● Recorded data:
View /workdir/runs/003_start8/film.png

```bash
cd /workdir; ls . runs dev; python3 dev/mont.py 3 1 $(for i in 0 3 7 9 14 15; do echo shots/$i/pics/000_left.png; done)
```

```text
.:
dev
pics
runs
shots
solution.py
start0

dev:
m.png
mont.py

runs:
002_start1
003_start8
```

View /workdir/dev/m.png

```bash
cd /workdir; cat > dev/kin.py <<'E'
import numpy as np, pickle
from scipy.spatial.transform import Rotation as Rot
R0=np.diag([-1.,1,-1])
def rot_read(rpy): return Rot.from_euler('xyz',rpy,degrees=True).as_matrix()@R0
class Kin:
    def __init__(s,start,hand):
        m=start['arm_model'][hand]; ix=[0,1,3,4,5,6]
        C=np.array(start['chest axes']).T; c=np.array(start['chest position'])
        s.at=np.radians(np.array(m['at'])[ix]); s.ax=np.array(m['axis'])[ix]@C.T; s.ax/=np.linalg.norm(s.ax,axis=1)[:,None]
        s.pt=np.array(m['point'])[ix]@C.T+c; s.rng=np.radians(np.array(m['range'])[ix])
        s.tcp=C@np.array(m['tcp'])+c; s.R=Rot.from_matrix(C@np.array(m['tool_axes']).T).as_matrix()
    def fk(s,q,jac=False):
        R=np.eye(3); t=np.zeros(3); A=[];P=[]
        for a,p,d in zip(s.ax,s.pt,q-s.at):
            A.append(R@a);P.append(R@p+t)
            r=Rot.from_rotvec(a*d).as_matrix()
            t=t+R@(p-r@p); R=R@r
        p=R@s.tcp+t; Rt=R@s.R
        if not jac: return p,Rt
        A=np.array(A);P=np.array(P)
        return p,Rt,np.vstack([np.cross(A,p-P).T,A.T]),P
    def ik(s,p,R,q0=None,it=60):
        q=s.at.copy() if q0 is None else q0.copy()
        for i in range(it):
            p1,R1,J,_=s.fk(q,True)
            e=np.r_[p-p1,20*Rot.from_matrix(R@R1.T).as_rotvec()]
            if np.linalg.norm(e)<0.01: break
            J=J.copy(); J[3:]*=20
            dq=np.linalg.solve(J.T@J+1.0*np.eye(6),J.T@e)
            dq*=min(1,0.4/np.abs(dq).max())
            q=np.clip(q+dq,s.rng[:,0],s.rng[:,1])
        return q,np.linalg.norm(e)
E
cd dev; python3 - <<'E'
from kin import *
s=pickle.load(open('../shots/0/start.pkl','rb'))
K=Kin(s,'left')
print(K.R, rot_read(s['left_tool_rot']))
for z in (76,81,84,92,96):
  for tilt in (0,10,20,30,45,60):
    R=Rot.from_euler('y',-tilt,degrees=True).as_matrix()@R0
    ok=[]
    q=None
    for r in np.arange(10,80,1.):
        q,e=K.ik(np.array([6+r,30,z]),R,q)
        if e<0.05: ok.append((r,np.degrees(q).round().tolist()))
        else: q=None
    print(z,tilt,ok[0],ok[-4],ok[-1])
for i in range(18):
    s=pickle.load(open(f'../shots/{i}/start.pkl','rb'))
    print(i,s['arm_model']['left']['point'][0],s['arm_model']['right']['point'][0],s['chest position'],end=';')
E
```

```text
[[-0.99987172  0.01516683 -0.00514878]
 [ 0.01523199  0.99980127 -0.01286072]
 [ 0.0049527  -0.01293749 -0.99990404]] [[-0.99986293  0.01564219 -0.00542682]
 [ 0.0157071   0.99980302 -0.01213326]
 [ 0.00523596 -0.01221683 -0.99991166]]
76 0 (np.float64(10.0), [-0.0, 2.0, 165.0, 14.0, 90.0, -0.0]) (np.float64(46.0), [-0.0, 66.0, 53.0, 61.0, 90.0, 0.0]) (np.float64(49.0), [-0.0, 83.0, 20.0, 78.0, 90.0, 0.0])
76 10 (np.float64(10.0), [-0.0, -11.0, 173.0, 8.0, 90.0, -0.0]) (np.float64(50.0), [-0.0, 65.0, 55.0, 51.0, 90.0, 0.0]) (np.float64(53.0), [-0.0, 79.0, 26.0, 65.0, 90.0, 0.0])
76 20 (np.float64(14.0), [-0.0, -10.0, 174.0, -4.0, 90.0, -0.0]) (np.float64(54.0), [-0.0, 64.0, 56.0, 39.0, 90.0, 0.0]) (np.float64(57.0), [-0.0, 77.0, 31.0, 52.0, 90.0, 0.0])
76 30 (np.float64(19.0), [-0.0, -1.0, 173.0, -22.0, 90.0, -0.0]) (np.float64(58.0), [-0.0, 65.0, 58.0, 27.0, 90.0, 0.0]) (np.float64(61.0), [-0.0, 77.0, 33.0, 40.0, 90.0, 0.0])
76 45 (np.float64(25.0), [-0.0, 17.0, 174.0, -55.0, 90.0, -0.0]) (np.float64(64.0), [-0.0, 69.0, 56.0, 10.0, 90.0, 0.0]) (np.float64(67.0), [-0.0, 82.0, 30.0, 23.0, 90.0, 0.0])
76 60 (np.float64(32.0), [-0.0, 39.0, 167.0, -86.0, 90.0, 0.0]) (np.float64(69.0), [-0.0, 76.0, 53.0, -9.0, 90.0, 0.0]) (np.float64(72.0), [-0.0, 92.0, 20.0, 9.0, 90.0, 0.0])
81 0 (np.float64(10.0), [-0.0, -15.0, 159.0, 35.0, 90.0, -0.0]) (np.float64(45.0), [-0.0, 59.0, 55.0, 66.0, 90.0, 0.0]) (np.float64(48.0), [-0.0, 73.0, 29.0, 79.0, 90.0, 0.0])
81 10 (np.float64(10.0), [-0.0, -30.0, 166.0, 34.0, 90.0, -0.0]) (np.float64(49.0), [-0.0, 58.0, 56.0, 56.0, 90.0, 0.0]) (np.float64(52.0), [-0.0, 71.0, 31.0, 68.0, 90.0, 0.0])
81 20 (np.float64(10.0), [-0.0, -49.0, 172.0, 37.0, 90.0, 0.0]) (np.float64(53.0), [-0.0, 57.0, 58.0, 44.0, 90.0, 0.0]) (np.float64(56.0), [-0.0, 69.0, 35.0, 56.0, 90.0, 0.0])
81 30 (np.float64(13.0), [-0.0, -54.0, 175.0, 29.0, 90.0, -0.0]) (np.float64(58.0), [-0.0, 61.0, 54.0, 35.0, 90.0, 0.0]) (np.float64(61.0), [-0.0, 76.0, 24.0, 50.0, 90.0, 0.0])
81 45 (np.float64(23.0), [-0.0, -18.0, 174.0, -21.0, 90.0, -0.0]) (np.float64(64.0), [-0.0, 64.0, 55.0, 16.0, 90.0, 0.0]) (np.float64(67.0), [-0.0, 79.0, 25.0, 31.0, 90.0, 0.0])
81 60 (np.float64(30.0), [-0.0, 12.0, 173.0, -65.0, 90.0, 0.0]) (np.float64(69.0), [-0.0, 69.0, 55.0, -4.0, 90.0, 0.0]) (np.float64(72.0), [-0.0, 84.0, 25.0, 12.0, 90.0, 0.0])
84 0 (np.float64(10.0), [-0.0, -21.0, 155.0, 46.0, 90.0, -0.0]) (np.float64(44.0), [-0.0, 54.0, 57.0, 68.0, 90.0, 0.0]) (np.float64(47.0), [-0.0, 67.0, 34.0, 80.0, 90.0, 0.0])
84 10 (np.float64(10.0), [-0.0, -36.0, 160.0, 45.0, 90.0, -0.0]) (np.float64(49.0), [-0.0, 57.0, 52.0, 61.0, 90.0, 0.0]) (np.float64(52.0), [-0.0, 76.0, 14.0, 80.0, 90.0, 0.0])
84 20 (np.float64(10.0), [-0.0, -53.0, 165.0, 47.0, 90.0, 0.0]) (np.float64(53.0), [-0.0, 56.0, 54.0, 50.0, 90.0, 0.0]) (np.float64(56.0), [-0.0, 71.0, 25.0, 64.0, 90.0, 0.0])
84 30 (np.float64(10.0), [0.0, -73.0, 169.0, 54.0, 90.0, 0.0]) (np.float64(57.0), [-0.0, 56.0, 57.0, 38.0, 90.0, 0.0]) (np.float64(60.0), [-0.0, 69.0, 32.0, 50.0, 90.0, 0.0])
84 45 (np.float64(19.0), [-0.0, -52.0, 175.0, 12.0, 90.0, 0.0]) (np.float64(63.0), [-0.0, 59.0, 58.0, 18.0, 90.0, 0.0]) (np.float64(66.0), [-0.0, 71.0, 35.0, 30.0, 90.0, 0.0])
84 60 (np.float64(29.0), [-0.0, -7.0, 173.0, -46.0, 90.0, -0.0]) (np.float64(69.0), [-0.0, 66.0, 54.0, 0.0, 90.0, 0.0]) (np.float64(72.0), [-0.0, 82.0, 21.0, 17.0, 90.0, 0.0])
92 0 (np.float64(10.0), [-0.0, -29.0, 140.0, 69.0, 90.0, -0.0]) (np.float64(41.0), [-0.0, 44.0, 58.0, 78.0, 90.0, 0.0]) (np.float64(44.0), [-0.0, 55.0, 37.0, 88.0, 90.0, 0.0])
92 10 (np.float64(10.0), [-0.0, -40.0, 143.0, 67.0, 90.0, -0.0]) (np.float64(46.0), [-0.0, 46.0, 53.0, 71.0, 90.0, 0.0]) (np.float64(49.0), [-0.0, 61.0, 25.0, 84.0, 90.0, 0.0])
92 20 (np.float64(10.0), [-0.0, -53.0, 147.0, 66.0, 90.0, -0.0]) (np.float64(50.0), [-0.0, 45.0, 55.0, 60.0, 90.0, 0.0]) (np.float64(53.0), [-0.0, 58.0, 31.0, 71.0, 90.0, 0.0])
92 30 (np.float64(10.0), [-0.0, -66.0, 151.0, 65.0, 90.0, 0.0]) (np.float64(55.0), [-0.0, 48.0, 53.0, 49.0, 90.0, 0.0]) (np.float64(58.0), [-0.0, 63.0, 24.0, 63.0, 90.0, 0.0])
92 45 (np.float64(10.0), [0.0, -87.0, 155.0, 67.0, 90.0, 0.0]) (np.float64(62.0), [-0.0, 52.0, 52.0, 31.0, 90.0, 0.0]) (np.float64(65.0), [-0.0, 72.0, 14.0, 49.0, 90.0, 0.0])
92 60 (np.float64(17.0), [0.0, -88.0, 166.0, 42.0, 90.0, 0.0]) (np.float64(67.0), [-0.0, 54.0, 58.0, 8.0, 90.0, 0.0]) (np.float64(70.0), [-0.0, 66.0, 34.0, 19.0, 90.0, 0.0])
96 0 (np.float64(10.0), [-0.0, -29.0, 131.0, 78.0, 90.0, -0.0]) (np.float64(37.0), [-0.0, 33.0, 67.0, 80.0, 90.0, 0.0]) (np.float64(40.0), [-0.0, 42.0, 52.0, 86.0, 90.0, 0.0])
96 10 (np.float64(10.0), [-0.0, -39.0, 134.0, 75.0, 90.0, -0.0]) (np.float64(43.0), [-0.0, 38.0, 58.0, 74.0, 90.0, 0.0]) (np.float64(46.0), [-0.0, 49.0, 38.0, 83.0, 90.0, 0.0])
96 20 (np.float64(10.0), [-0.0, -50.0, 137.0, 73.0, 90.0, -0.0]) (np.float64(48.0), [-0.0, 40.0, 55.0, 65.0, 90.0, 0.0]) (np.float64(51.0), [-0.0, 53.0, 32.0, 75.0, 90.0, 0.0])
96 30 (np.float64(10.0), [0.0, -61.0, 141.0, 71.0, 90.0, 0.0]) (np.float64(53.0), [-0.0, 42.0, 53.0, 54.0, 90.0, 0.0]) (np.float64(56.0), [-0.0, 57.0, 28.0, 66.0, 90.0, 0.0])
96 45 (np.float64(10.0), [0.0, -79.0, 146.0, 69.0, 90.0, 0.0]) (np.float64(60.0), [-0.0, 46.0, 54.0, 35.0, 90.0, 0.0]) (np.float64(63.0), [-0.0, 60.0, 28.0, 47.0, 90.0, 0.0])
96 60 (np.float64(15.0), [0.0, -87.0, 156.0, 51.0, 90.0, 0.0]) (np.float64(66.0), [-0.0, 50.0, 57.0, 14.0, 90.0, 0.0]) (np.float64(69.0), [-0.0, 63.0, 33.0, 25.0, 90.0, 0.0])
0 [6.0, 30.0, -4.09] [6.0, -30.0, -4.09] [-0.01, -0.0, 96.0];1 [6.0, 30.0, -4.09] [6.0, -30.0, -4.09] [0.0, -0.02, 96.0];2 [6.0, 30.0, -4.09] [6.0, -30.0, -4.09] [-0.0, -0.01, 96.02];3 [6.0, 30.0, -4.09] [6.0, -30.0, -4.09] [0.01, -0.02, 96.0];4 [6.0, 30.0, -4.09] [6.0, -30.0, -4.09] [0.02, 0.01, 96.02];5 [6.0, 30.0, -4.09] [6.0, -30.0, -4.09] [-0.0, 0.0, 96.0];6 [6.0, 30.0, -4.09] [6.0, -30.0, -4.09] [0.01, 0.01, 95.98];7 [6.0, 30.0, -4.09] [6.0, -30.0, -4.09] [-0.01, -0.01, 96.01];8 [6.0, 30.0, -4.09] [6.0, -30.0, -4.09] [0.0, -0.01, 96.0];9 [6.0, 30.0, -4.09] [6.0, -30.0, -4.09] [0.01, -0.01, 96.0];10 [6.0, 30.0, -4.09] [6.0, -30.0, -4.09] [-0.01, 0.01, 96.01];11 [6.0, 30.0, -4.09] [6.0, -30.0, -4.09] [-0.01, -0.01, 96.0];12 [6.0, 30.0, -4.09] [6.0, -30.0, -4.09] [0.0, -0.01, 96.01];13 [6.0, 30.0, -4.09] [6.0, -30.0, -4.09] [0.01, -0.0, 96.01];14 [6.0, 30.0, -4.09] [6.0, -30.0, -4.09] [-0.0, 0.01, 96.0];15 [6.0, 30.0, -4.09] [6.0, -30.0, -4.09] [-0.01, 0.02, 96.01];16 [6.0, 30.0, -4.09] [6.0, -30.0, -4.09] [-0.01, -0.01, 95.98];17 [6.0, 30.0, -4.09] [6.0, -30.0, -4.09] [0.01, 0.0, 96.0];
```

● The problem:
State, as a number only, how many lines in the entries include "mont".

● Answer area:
2